日本経済の停滞は外部環境だけでなく、企業の内在的課題にも起因しています。その象徴が、日本企業が強みとしてきた“改善”文化です。各現場が「より正確に、より素早く」を追求する部分最適の積み上げによって成長してきましたが、不確実性の増す環境下では、部門単位の効率化だけでは全社的な競争力を維持できません。欧米企業が全社レベルの経営最適化を進める中、多くの日本企業は今も部分最適にとどまっています。
真の経営効率向上とは、全社目標を達成するために、ヒト・モノ・カネといった限られたリソースをいかに有効活用するかという意思決定そのものです。例えば、数年後の売上・利益の拡大を見据えたとき、直前になって工場を建設しても手遅れです。将来の成長から逆算し、適切なタイミングで設備投資や採用を行うなど、全社視点のリソースプランニングが不可欠です。
このような「全社最適」を実現するためには、「KPI責任の明確化」と「責任者の実効性を高めるモニタリング」の仕組み化が重要です。KPI責任の明確化とは、中計・年計の到達に向けて責任者がコミットする対象を明らかにすることです。

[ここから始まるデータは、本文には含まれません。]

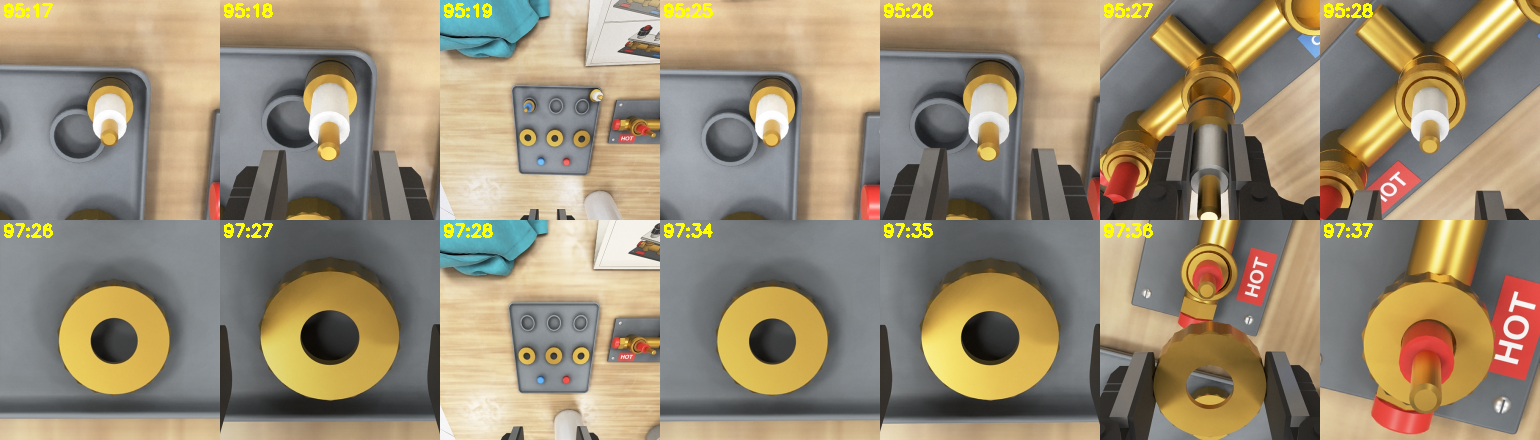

「責任者の実効性を高めるモニタリング」とは、目標に対してどう責任を果たすのか、定点観測しながら必要に応じてテコ入れを行うことです。こうした仕組みを通じて、経営層と各事業責任者の間でP/Lに関する役割と責任(ロール・アンド・レスポンシビリティ)を明確に定義することが求められます。
責任者の実効性を高める具体的な手法として推奨されるのが、四半期ごとの「事業計画レビュー会議」です。これは単なる報告ではなく、各責任者が全社視点で戦略を述べ、必要なリソースを経営層にリクエストする場です。複数の部門の戦略を全社最適の視点で取りまとめることで、組織全体の相乗効果や因果関係、優先順位が明確になります。こうした取り組みの推進において、ERP(エンタープライズリソースプランニング=全社最適でリソース活用すること)は不可欠です。近年のERPは、蓄積された最小粒度のデータをAIが分析し、経営判断を支援する「AIプラットフォーム」としての役割も担っています。